The Journal of Neuroscience, April 1, 2000, 20(7):2649-2656
Impaired Preference Conditioning after Anterior Temporal Lobe
Resection in Humans
Ingrid S.
Johnsrude1,
Adrian M.
Owen1,
Norman M.
White2,
W. Vivienne
Zhao2, and
Veronique
Bohbot3
1 Medical Research Council Cognition and Brain Sciences
Unit, Cambridge, CB2 2EF United Kingdom, 2 Department
of Psychology, and 3 Brain Imaging Centre, Montreal
Neurological Institute, McGill University, Montreal, Quebec H3A 2T5,
Canada
Research with animals suggests that structures within the
amygdaloid nuclear complex (ANC) are critical for acquiring
associations between rewarding events and neutral stimuli, a form of
conditioning often manifested in a subsequent preference for those
(conditioned) stimuli. In this study, we investigated the relationship
between the ANC and preference learning in humans. Three abstract
monochrome patterns were presented to each subject over 180 trials in
the context of a counting task requiring working memory.

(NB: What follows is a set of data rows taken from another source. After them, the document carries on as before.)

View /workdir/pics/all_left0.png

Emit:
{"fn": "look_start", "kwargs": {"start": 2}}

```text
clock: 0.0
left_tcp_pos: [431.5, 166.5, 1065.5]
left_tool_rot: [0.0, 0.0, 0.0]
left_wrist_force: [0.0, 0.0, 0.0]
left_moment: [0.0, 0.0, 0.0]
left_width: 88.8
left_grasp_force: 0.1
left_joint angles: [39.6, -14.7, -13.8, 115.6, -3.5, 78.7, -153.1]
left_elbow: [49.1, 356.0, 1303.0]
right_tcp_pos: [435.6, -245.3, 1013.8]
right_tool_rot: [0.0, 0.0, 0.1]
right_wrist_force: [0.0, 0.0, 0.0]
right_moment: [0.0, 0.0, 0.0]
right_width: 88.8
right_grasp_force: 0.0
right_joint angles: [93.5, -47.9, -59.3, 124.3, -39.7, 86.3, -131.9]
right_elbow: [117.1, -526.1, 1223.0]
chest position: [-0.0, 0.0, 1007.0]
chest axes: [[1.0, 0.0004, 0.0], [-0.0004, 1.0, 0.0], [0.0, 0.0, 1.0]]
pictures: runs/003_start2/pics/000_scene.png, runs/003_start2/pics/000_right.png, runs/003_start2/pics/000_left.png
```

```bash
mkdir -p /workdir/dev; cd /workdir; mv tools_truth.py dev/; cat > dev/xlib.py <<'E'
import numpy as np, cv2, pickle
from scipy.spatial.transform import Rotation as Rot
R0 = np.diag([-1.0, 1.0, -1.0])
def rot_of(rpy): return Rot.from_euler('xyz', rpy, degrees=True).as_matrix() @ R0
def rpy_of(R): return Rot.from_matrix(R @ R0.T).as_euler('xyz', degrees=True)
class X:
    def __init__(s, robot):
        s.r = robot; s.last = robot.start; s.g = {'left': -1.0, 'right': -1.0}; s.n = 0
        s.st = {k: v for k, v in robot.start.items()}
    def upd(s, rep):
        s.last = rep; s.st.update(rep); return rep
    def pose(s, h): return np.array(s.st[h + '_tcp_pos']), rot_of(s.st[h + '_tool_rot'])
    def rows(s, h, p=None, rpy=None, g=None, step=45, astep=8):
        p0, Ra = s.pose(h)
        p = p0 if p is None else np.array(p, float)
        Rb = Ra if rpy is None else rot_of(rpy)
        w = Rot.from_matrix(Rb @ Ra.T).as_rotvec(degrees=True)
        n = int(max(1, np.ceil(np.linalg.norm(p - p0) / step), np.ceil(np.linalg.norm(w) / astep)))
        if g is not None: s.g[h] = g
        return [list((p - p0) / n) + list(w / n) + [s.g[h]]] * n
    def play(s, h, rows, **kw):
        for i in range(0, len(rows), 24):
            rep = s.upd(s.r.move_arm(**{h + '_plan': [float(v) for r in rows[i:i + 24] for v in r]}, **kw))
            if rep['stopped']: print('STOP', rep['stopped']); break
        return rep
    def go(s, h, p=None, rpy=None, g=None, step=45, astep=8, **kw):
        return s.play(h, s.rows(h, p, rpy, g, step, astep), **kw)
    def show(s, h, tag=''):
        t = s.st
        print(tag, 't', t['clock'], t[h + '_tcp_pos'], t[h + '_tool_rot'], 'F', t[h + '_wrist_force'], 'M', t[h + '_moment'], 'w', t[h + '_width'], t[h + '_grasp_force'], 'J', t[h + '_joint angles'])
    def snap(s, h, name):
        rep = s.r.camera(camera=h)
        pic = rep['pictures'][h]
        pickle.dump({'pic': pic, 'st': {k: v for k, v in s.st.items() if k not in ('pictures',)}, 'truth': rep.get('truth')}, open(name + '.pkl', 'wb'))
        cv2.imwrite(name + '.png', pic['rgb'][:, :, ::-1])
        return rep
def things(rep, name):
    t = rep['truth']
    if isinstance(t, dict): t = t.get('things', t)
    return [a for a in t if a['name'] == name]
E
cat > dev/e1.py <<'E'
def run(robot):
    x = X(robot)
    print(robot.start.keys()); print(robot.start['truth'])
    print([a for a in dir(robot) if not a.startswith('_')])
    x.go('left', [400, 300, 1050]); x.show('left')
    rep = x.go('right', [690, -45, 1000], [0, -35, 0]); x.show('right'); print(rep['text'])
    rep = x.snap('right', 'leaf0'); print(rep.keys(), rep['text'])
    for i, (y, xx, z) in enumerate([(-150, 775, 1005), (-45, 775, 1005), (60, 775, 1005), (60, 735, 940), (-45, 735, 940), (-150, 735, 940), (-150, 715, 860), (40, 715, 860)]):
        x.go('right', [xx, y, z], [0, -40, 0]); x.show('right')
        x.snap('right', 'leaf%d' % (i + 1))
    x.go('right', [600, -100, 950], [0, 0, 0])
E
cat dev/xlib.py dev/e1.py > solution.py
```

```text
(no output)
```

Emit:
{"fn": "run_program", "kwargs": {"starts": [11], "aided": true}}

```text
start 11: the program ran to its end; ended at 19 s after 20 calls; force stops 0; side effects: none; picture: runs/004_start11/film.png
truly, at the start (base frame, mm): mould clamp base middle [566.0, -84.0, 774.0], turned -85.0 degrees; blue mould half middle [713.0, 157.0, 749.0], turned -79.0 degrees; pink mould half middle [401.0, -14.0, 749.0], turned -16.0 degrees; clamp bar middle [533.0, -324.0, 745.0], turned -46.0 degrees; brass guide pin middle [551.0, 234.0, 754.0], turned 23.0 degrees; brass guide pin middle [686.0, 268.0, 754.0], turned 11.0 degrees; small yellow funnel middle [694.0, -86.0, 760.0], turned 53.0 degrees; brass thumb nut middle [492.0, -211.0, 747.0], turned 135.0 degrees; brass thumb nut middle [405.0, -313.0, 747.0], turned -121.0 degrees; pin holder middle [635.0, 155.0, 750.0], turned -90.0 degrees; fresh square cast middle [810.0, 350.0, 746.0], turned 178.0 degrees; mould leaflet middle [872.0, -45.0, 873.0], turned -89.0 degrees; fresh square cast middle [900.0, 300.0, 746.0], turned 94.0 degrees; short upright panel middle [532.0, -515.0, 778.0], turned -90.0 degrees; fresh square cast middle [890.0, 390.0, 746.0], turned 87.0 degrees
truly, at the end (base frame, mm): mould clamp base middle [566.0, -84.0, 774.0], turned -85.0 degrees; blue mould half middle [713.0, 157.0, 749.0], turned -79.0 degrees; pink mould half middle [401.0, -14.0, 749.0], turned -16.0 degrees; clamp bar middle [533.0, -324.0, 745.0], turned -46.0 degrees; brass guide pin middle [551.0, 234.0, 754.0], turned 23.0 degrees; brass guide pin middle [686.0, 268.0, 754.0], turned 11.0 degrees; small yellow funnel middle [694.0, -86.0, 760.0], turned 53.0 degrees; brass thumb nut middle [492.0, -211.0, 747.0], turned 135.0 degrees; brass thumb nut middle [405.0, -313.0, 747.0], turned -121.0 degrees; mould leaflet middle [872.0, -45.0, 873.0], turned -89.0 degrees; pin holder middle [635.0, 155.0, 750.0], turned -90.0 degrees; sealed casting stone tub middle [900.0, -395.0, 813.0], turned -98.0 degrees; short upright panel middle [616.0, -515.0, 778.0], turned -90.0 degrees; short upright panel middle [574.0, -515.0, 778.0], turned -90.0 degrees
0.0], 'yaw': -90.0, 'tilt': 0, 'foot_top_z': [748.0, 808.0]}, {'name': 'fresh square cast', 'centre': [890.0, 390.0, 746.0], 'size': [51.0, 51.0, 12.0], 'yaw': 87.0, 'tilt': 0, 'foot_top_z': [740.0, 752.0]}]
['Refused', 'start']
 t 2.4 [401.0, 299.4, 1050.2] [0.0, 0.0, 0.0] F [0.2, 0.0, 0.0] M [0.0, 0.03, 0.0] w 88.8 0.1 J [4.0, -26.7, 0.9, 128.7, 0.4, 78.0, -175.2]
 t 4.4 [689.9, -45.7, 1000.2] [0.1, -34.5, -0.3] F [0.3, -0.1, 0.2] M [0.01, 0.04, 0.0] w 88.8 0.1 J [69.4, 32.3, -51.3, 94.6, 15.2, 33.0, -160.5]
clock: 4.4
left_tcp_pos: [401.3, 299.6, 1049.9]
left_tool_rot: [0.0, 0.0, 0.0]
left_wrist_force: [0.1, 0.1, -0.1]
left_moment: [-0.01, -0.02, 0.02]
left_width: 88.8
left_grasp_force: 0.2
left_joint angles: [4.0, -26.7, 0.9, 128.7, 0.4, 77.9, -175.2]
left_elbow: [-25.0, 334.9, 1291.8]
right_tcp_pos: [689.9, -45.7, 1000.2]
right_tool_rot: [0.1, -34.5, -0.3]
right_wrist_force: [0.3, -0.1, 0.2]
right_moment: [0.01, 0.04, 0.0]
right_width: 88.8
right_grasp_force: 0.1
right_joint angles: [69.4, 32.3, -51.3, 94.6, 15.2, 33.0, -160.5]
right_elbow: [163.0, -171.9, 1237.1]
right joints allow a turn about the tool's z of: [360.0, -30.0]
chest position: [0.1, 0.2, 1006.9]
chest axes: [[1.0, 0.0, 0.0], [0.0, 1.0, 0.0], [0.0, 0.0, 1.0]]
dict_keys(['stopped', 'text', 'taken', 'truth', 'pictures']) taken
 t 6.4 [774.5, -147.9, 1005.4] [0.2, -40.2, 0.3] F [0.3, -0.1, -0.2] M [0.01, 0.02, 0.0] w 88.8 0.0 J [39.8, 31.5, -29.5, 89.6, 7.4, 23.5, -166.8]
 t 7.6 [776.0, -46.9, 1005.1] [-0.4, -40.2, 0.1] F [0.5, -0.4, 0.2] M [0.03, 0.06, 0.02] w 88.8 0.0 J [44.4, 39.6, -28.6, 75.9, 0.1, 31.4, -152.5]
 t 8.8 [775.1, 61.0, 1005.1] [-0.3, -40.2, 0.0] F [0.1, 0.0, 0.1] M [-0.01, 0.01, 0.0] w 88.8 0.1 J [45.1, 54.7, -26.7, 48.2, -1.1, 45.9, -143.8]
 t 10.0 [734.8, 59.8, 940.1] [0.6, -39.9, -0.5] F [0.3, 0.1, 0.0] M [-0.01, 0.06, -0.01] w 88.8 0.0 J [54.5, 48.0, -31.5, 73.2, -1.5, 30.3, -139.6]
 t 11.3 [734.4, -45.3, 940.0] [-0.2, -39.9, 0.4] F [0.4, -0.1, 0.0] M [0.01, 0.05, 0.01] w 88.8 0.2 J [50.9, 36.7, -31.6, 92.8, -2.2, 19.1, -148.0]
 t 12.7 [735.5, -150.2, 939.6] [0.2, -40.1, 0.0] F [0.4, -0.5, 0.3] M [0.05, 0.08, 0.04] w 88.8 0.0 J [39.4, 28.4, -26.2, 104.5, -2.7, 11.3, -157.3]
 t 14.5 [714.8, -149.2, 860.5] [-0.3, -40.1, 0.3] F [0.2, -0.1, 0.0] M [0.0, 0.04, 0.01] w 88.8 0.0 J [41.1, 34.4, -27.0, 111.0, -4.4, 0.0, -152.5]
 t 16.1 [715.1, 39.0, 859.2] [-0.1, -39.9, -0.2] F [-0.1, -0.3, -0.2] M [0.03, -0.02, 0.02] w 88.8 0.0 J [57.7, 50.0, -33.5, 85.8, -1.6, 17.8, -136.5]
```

One pattern was paired with food reward on 90% of the trials in which it was presented and with no food reward on the other 10% of trials. The
other patterns were similarly reinforced, but at ratios of 50:50% and
10:90% with reward and nonreward, respectively. Subsequently, a group
of 21 normal participants preferred the pattern paired most often with
reward to that paired least often with reward, and they did not
explicitly relate their preferences to the conditioning procedure, but
instead attributed them to the characteristics of the patterns
themselves. Unlike the normal controls, a group of patients with
unilateral surgical lesions that included the ANC (15 left, 18 right)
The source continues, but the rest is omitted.